Ce que nous devons idolâtrer ce n’est pas la fonction mais le service que l’on rend au quotidien à ses concitoyens. Voilà pourquoi j’invite tous les habitants de Yaoundé à la mobilisation, nous devons refuser de danser autour de faux symboles, de faux totems : Agisons, agissons, rendons à Vanessa sa fille. En posant cet acte, nous allons nous rendre à nous-mêmes notre dignité volée, nous allons rendre à notre mémoire sa dignité, oui c’est un engagement qui a un sens. Oui pour que chacun y croit.

Maintenant, nous qui avons la critique facile comme je le lis dans différents sites, vous qui parler d’une récupération, sachez que FOUDA n’a pas attendu un bébé volé pour s’occuper des problèmes des enfants. En 2001 j’ai écrit mon premier ouvrage chez L’Harmattan : Notion de réussite ou d’échec dans la filiation adoption dont voici le lien http://www.editions-harmattan.fr/index.asp?navig=catalogue&obj=livre&no=12874. Le peuple camerounais dans cette affaire du bébé volé de Vanessa Tchatchou est plus dangereux que ceux qui ont enlevé le bébé, vous « peuple » camerounais d’Internet votre responsabilité est certainement supérieure à celle des voleurs de ce bébé.

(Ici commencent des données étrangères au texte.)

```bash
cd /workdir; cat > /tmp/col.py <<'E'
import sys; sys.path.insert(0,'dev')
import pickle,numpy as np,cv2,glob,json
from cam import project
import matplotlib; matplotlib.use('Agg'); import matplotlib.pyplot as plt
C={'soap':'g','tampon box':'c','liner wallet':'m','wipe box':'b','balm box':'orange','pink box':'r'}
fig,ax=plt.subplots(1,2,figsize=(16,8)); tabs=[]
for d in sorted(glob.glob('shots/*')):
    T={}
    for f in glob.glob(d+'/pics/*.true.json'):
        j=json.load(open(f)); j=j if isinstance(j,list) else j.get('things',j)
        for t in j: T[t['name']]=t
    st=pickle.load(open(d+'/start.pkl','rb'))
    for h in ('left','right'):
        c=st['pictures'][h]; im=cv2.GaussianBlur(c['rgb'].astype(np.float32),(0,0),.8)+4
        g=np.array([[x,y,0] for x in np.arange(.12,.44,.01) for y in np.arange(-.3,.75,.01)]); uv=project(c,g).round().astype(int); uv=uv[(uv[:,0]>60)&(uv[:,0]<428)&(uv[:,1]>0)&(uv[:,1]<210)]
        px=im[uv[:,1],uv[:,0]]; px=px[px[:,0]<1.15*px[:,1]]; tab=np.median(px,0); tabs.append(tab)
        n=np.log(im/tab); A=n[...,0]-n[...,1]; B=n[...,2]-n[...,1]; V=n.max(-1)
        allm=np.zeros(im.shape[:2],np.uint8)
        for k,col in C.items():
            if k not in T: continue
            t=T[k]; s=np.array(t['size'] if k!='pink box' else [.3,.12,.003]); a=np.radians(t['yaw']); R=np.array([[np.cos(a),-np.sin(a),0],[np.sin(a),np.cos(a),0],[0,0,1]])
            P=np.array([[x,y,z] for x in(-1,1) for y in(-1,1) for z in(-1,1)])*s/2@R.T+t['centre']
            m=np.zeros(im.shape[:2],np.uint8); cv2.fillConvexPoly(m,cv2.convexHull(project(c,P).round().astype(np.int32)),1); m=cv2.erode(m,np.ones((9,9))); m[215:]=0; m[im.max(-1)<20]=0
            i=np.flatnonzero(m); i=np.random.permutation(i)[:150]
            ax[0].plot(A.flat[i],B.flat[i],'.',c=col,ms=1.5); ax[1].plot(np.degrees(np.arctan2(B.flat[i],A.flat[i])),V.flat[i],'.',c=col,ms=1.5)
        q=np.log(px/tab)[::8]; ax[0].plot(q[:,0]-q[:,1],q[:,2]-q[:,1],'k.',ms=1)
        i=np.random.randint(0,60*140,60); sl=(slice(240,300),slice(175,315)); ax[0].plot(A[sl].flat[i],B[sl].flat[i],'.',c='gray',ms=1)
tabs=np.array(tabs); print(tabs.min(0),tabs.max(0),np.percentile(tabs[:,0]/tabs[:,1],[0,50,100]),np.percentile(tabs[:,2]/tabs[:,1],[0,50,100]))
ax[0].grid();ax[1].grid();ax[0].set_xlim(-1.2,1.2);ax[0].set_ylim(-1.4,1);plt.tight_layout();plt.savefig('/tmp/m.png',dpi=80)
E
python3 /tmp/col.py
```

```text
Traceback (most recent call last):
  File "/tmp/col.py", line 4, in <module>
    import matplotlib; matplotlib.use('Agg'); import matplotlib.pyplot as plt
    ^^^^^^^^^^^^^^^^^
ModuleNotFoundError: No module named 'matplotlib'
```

Voici une page facebook que nous avons ouvert Jean-Bruno Tagné du Quotidien le Jour http://www.facebook.com/groups/130891943696276/ et moi, soutenus par deux autres journalistes pendant vous, peuple d’internautes faites dans la délation voire dans l’humiliation de cette petite fille ! Si vous n’êtes pas capables de vous mobiliser pour un bébé c’est certain que vous ne vous mobiliserez pas pour le pays. La bouche la bouche a construit Yaoundé en une journée. Trois fois arrêté par la police, ça suffit pour moi.